Mais um belo filme nacional estrelado por Irandhir Santos, Permanência tem como trama a chegada do fotógrafo pernambucano Ivo, por ele interpretado, à cidade de São Paulo, onde vai montar sua primeira exposição individual. Para isso fica hospedado na casa de Rita (Rita Carelli), sua ex-namorada, que agora já está casada com outro homem, Mauro (Sílvio Restiffe).
Em um primeiro momento o que se percebe é o contraponto entre a visão do protagonista sobre a grande metrópole e, em troca, a visão dos moradores desta sobre sua terra e sua pessoa. O estranhamento é mútuo e reflete, em parte, a própria alienação de relações que ele encontra na cidade. O recorte de tempo que o filme cobre marca o retorno ao contato entre os dois ex-amantes e funciona como uma maneira de refletir sobre as expectativas e o inevitável desgaste dos relacionamentos. Ivo e Rita não possuem mais assuntos em comum: apenas um imenso silêncio que se preenche por um desejo quase palpável, mas também por uma melancolia que reflete o passado e o presente. As relações que vem da cidade são fugazes, evaporam-se pela manhã.
Nada mais adequado que o destaque dado à pintura O Quarto de Hotel, de Edward Hopper, pendurada no corredor do apartamento de Ivo e Rita. Seminua, a retratada está sozinha em um quarto estranho e impessoal e é o retrato pungente da solidão e fragilidade de um viajante, que ecoa as vivências do protagonista.
Talvez por isso o título do filme seja tão interessante: não são os relacionamentos que permanecem, mas a arte. A impressão de fotos e outros materiais gráficos, bem como o maquinário responsável por elas estão constantemente em foco, buscando uma poesia visual com essa ideia. Além disso, é a câmera fotográfica, ainda analógica, que registra as maiores verdades. Tudo passa pelo filtro de lentes e revelações.
Mas não são só essas impressões que marcam a história: os aromas também a permeiam, ainda que impossíveis de serem transmitidos por meio audiovisual. O café italiano recém passado, o vinho argentino com buquê demais, a calcinha tirada da gaveta do armário: todos esses cheiros estão emaranhados no sentido e nos sentidos da narrativa.

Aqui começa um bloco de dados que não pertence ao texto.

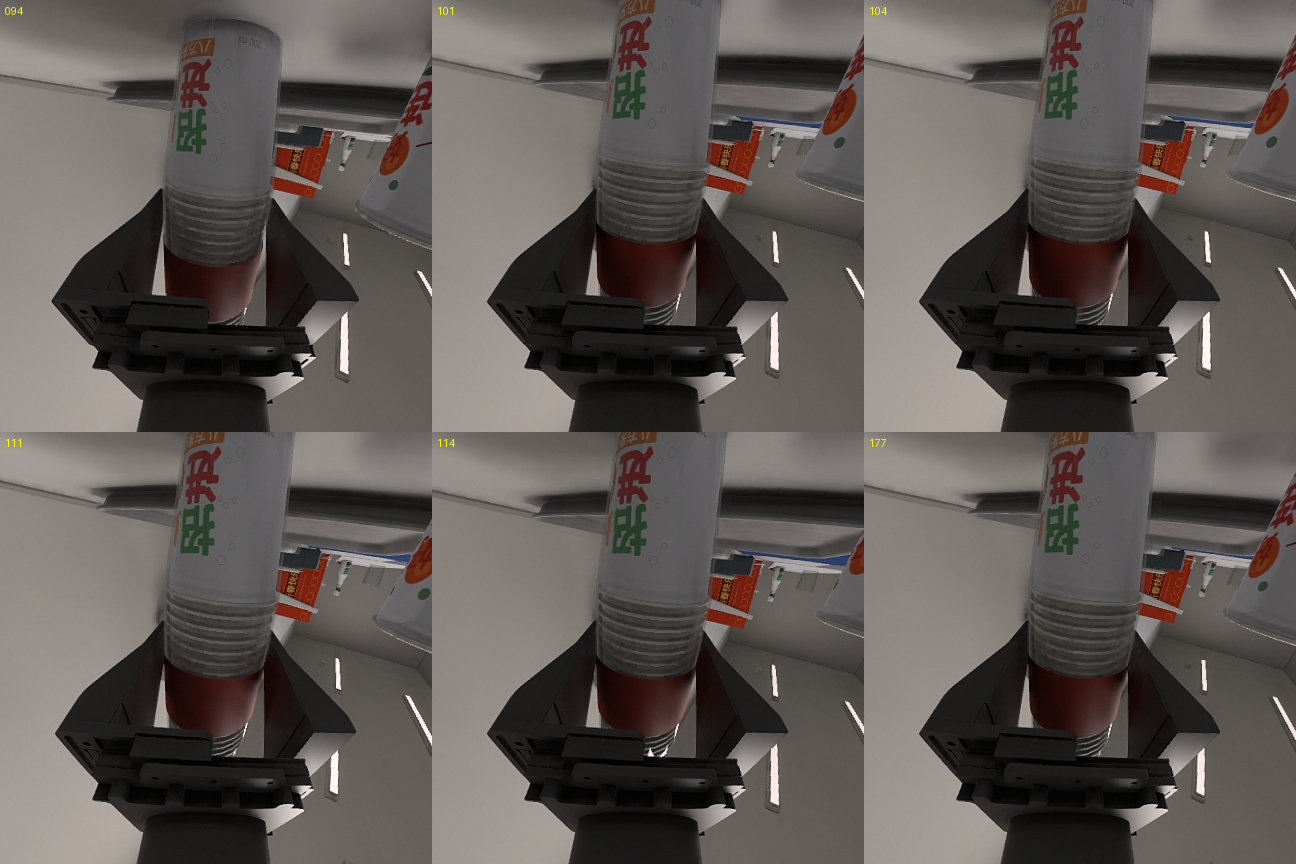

O filme conta com Leonardo Lacca, preparador de elenco de Tatuagem, em seu primeiro trabalho de direção. Não deixa de ser curioso, pois o elemento mais incômodo é atuação monotônica da atriz principal. Mas esse defeito é compensado pela atuação competente de Irandhir Santos, pelo ritmo que se constrói de maneira lenta mas adequada à narrativa e pelas cenas compostas e enquadradas de maneira bonita, todos compondo uma obra bela e que, após alguma reflexão, cresce na memória.